Developing efficient GPU kernels is essential for scaling modern AI systems, yet it remains a complex task due to intricate hardware architectures and the need for specialized optimization expertise. Although Large Language Models (LLMs) demonstrate strong capabilities in general sequential code generation, they face significant challenges in GPU code generation because of the scarcity of high-quality labeled training data, compiler biases when generating synthetic solutions, and limited generalization across hardware generations. This precludes supervised fine-tuning (SFT) as a scalable methodology for improving current LLMs.

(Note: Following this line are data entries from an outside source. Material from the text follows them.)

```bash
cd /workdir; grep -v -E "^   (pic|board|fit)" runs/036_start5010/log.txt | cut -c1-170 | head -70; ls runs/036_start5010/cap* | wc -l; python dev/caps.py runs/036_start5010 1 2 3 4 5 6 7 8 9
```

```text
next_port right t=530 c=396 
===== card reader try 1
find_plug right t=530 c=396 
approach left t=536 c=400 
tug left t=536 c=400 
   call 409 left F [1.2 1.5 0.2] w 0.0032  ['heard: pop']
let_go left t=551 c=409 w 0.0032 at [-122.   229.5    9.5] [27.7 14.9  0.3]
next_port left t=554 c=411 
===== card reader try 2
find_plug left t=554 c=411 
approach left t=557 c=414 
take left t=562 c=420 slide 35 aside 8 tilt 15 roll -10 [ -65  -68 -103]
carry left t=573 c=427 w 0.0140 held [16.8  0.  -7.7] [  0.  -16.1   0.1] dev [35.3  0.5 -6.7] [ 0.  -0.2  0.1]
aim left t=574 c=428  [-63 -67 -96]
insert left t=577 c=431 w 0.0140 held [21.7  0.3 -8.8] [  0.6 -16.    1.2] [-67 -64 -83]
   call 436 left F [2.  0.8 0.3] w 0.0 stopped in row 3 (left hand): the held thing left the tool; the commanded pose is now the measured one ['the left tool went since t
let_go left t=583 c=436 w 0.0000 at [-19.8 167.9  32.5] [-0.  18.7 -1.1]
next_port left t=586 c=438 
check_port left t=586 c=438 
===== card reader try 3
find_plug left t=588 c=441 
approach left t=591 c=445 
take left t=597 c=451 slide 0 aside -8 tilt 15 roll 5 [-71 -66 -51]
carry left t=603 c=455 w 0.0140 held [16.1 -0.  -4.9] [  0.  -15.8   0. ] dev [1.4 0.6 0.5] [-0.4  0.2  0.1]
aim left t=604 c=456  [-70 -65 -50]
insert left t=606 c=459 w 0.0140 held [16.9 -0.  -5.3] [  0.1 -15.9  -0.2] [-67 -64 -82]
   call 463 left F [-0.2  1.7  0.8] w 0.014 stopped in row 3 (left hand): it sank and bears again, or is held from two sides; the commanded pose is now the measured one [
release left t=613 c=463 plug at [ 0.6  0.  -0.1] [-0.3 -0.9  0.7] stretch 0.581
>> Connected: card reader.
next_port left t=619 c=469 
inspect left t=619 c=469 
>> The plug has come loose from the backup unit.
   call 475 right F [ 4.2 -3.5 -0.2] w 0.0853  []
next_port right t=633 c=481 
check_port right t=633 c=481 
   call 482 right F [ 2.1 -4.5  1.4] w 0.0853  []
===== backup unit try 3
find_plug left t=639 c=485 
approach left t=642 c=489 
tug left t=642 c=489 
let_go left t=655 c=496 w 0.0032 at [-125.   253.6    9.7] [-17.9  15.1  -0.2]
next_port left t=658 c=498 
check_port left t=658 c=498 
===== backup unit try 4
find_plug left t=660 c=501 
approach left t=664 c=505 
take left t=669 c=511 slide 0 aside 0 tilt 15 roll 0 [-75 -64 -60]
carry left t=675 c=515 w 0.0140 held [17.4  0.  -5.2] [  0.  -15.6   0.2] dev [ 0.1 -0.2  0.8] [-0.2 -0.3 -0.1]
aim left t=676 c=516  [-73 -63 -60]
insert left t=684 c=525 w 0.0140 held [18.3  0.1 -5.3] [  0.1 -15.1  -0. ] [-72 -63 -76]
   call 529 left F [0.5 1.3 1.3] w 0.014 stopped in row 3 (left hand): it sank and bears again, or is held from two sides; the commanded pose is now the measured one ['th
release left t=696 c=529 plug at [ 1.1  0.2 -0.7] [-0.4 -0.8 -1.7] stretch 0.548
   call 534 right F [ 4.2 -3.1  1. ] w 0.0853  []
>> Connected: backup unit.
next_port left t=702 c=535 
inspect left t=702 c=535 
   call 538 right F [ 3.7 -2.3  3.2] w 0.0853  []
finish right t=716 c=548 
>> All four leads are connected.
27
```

In contrast, reinforcement learning (RL) offers a data-efficient and adaptive alternative but requires access to relevant tools, careful selection of training problems, and a robust evaluation environment. We present Makora's environment and tools for reinforcement learning finetuning of frontier models and report our results from fine-tuning GPT-5 for Triton code generation. In the single-attempt setting, our fine-tuned model improves kernel correctness from 43.7% to 77.0% (+33.3 percentage points) and increases the fraction of problems outperforming TorchInductor from 14.8% to 21.8% (+7 percentage points) compared to baseline GPT-5, while exceeding prior state-of-the-art models on KernelBench. When integrated into a full coding agent, it is able to solve up to 97.4% of problems in an expanded KernelBench suite, outperforming the PyTorch TorchInductor compiler on 72.9% of problems with a geometric mean speedup of 2.12x. Our work demonstrates that targeted post-training with reinforcement learning can unlock LLM capabilities in highly specialized technical domains where traditional supervised learning is limited by data availability, opening new pathways for AI-assisted accelerator programming.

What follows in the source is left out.